I did too. Then the two of us rushed each other in a mutual crushing hug. When she spoke, there was a waver in her voice. “Don’t ever do that again. Any of it.”

“Promise.”

I practically skipped up the stairs to our bedroom. I was giddy at the thought of unpacking. I flung open my door and skidded to a stop at the sight of Kai sitting on my mattress.

Man, he was in über poker-face mode. “I’ve been thinking about you and I,” he said.

“Okay.” Thinking about us was good.

“And how the two of us caused the apocalypse.”

My heart sank. That wasn’t the kind of thinking I wanted him to do. That was the kind of thinking that led to talks ending in, “I think we should just be friends.” Suddenly my skin felt like it was the wrong size.

I sat down across from him on Hannah’s bed, matching him perfectly in give-away-nothing blank expression, and waited.

He fidgeted, almost as if he were nervous.

That was sweet, but no way was he going to cute his way out of this.
He’d
come to
me
. And if he didn’t have anything genuine to say, then maybe there really was nothing left for us to say at all.

Under the sleeve of my sweater, I stroked a finger over my tattoo. My reminder that I’d be okay eventually, no matter what went down in the next few minutes. But also my hope for our love and happily-ever-after.

Kai watched me, but couldn’t see the tattoo. After a long, massively awkward silence, he spoke. “On a scale of one to ten, one being, ‘of course I could never hurt you, my beloved’, and ten being my imminent phospherocious destruction, where, exactly, do I stand?”

“Thirty seven.”

He nodded. “That’s pretty good. I thought you’d be angrier at me.”
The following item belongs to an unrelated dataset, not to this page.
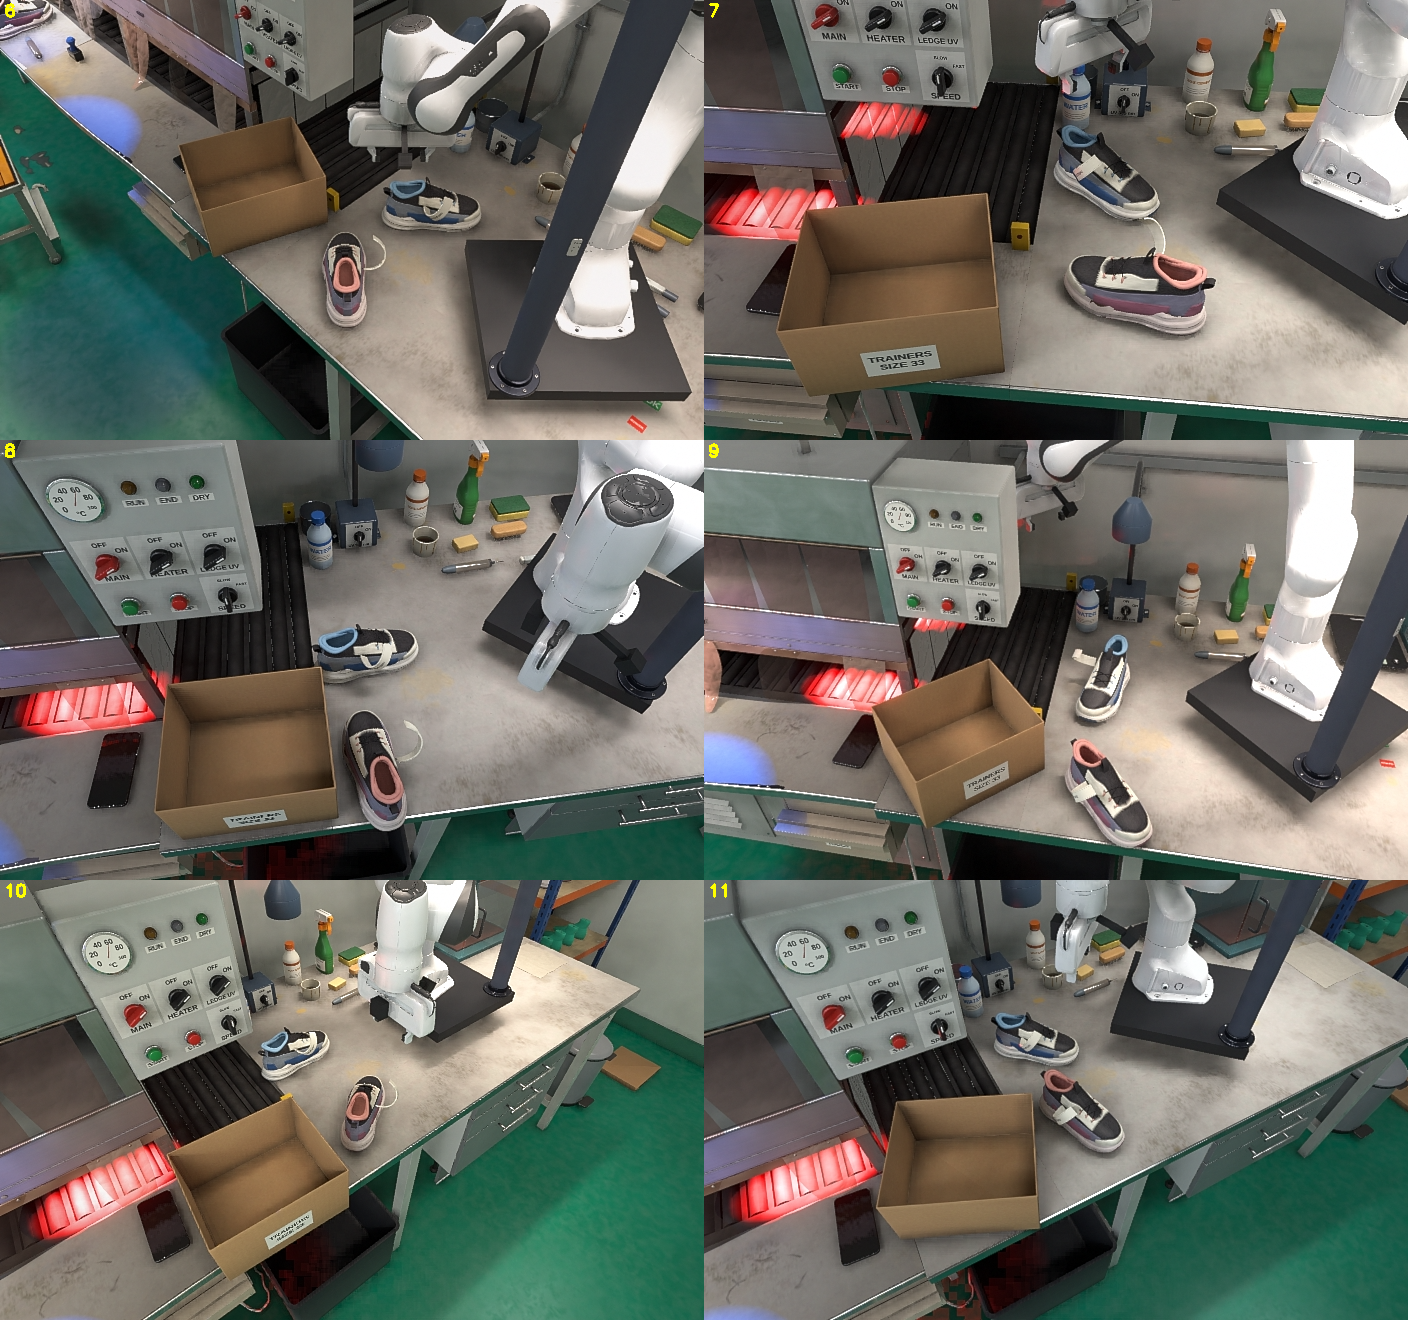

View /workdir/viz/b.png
I waited for something more. This time, I wasn’t giving him an inch.

Kai braced his hands on his lap. “Watching you, engulfed in the flames like that? It wasn’t just your death I saw. It was the death of this twisted thing that I’d been holding on to for so long.”

Whoa. I’d wanted genuine and this was as real as it had ever gotten with him. I kept still for fear of jolting him back into his usual mode of suck-ass communication and general disappearance.

He kept going. “I’ve spent so much of my life defining myself against my father that watching you, understanding what you were doing …” He looked directly into my eyes. “Yes, Sophie, I did understand the significance. I was furious. At you. I felt like you had wrested control away from me and were resolving the situation without any discussion about my place in it all.”